WASHINGTON — The battle for the future of U.S. automakers arrives in Congress at noon Monday, when the Senate is to take up a rescue plan whose prospects and particulars remained clouded Friday.

While key Democrats vowed to push ahead, Senate Republicans questioned the use of taxpayer money to bail out Detroit, while the White House hardened its opposition to saving automakers with money from the $700-billion financial industry bailout.

Much of the bill was still in flux, including the amount. The automakers have said they need $25-billion to survive a crippling economic downturn. A smaller package will likely be designed to get them through to early next year, when an Obama administration and the new Congress would tackle a long-term fix.

President Bush said Congress should help automakers by passing legislation to let automakers quickly tap a $25-billion pool of low-interest loans intended to help them retool factories to meet new fuel-economy standards. Those loans, approved in 2007, were to be doled out over the next few years.

General Motors, Ford and Chrysler are seeking an emergency infusion of cash. GM is spending down its operating cash at a rate of $3.1-million an hour and has warned it might not survive through year's end without a government lifeline.

Defying Bush, Senate Majority Leader Harry Reid, D-Nev., said he would hold a vote next week on a bailout. The vote could occur as early as Wednesday.

Bailout watchdog: President Bush nominated Assistant U.S. Attorney Neil Barofsky to become the Treasury Department's special inspector general in charge of auditing and investigating how the federal government spends bailout money. The pick requires Senate confirmation. Barofsky, 38, most recently led the prosecution of top executives at Refco Inc., one of the world's largest commodities brokerages, which collapsed in an accounting scandal in 2005.

Foreclosure help: Publicly breaking with the Bush administration's official stance, the Federal Deposit Insurance Corp. proposed Friday to use $24-billion in government funding to help 1.5-million American households avoid foreclosure. But testifying on Capitol Hill, Neel Kashkari, the Treasury Department's assistant secretary for financial stability, opposed the idea and said it went beyond the intentions of the $700-billion rescue plan.
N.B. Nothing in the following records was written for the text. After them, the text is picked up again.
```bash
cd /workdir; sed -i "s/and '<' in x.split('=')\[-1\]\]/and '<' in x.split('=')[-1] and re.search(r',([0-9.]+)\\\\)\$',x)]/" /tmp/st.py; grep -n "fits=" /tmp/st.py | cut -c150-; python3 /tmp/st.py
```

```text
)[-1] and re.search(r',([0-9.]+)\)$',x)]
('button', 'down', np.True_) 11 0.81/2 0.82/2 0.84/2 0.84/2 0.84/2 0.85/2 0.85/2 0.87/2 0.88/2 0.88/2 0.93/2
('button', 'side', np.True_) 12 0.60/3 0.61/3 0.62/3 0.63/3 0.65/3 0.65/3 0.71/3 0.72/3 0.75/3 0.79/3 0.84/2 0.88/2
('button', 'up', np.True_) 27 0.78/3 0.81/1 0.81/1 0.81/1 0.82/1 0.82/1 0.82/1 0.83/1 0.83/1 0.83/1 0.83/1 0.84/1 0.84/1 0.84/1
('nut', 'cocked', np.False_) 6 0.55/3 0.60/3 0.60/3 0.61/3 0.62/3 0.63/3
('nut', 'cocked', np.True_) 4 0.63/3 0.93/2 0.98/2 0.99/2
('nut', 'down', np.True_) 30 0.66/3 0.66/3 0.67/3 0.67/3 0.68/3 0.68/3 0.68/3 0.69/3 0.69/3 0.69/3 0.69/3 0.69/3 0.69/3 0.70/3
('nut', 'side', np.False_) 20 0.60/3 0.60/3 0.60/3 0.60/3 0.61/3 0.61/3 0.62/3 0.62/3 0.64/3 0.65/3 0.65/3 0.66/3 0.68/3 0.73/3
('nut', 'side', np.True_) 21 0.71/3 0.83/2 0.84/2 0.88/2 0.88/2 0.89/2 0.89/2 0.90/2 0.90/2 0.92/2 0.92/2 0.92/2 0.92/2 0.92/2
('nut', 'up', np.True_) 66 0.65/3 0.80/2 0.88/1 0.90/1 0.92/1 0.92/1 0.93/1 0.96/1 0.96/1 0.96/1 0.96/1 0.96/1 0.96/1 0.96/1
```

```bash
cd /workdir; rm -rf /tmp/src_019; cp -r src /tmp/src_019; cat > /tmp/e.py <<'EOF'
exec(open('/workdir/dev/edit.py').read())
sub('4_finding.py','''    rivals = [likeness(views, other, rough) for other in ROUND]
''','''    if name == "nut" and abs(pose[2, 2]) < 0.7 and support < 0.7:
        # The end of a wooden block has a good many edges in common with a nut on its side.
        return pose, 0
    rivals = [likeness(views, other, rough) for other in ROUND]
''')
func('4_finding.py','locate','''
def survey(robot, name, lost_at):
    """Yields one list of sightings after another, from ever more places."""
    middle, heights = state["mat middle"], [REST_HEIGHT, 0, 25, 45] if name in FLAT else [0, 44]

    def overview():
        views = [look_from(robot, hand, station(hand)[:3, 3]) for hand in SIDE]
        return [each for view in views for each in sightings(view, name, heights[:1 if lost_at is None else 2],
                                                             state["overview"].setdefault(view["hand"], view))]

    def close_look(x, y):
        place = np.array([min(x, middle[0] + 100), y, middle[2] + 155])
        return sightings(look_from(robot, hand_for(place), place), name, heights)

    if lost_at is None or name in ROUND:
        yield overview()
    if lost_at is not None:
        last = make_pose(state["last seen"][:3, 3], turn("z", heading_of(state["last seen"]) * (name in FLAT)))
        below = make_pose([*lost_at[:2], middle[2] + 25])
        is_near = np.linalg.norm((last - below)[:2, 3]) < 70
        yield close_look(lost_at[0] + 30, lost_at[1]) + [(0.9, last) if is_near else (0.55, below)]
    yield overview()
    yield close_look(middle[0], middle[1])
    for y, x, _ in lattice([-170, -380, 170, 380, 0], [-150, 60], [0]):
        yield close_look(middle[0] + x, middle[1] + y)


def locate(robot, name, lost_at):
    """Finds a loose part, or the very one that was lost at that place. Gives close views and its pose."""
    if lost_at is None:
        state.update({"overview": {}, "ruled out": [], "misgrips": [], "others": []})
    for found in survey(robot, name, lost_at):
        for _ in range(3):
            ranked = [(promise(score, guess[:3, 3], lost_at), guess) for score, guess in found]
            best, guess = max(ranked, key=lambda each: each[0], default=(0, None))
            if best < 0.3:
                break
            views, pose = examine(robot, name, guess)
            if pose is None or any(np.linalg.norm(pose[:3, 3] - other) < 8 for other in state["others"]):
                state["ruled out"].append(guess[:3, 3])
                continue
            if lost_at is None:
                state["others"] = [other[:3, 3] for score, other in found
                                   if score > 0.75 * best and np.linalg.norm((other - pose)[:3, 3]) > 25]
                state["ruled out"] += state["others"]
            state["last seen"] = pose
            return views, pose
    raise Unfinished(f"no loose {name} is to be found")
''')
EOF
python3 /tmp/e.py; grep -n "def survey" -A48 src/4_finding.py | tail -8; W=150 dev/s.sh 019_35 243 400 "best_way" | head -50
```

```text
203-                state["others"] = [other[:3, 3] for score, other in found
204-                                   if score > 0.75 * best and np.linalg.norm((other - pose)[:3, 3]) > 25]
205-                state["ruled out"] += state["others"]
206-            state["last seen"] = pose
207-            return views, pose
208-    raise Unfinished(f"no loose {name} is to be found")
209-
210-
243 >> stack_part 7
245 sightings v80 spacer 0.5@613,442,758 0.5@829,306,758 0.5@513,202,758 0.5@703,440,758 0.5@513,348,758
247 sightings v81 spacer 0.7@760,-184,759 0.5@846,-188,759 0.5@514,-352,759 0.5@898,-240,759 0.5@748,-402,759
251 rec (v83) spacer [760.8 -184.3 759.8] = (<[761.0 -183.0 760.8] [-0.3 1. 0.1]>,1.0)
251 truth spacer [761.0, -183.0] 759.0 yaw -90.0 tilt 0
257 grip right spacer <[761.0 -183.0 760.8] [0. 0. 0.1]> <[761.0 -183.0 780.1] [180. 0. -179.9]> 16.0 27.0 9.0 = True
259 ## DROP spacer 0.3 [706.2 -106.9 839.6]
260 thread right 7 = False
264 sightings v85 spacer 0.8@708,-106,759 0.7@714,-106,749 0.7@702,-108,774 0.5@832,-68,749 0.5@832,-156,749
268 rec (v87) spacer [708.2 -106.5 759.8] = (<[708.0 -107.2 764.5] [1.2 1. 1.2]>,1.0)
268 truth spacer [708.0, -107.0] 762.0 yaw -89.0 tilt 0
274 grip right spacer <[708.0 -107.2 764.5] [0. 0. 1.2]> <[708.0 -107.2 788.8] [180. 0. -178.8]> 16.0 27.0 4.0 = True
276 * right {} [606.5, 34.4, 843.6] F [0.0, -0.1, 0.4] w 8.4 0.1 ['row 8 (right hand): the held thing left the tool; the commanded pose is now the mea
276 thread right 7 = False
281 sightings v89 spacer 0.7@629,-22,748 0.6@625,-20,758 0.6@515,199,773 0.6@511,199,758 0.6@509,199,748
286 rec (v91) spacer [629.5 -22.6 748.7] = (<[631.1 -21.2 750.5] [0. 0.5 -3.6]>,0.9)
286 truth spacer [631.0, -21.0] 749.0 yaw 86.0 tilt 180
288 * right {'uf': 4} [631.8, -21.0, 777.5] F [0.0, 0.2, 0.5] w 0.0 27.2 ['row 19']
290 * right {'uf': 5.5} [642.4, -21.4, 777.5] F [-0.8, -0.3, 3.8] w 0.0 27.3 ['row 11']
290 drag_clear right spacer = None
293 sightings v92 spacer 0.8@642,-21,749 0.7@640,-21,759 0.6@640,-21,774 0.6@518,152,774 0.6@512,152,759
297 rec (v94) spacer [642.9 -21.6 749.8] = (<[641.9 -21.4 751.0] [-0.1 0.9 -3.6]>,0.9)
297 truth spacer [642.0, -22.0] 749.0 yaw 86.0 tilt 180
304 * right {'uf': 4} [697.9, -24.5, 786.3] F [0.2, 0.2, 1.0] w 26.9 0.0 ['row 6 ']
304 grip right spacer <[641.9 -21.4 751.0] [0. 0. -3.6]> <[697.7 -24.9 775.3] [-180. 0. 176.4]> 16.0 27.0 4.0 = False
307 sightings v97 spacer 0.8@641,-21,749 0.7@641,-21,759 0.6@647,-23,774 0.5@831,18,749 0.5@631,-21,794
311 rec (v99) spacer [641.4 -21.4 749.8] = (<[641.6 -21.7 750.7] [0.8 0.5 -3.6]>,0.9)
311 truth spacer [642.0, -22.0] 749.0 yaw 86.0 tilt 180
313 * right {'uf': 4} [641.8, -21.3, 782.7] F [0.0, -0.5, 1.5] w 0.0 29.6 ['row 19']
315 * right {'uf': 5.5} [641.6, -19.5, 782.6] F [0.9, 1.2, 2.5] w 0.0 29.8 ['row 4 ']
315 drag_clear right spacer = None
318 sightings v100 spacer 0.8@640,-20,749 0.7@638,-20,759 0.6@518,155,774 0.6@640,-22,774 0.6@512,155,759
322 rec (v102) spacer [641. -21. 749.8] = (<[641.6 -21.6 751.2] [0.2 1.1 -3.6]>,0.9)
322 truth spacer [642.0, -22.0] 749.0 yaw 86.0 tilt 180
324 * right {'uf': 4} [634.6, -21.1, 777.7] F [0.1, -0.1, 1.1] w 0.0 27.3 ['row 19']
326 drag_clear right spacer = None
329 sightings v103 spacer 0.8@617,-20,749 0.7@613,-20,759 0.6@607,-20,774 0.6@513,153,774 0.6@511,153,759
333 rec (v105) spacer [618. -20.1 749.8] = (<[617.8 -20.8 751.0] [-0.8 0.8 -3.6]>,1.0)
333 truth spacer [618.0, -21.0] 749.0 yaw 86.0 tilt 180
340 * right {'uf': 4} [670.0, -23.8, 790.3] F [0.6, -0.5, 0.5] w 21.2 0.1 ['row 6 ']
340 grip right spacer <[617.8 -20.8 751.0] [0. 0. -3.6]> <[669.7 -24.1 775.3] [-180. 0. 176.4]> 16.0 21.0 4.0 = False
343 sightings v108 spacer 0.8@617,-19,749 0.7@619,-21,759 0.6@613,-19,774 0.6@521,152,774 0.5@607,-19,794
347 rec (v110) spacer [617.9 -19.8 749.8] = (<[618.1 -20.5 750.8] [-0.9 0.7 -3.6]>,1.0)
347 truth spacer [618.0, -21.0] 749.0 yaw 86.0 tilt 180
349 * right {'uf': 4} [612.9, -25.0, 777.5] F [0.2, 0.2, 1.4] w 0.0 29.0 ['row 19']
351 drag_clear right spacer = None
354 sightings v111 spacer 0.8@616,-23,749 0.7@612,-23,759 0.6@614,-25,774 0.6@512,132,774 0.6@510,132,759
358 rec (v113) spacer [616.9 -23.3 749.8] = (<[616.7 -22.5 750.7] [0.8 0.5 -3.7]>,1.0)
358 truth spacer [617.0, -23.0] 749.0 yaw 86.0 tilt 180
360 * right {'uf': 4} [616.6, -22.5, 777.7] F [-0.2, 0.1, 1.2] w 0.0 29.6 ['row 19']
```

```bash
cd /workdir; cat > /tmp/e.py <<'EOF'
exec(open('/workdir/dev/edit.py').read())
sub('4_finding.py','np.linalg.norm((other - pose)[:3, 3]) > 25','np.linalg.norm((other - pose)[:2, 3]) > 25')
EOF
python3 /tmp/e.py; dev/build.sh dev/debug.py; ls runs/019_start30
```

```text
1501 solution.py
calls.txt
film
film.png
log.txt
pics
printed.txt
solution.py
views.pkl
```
Freddie Mac: After posting a massive $25.3-billion quarterly loss Friday, the struggling mortgage giant is asking for an initial injection of $13.8-billion from the $200-billion promised by the Treasury Department to keep it and sibling company Fannie Mae afloat after the two were seized by federal regulators in September. Freddie Mac said it expects to receive the money by Nov. 29.

Banks' requests: At least 110 banks have requested more than $170-billion from the Treasury Department's rescue fund, and many more were expected to have submitted applications before Friday's deadline. The requests would come from the $250-billion the Treasury set aside from the $700-billion fund to purchase stock in banks.

Two competing economic views at summit

The heads of 20 nations, which collectively create 90 percent of the world's wealth, will follow up a White House dinner Friday with a meeting today to discuss ways to keep the credit crunch from becoming a worldwide economic catastrophe.

President Bush, in his radio address today, will speak of the financial crisis and the summit, which brings together the so-called Group of 20 industrial and emerging economies.

The leaders face the challenge of reconciling two competing economic views. While the United States and Canada remain supporters of free markets, Europeans led by French President Nicolas Sarkozy demand greater government control of financial markets.

The two sides in the debate will try to make their cases before the heads of state, not only from North America, Europe and Russia, but also from China, India, Brazil, Saudi Arabia, South Africa and other emerging nations.

Times wires

Senate to debate rescue for auto industry 11/14/08 [Last modified: Monday, November 7, 2011 4:44pm]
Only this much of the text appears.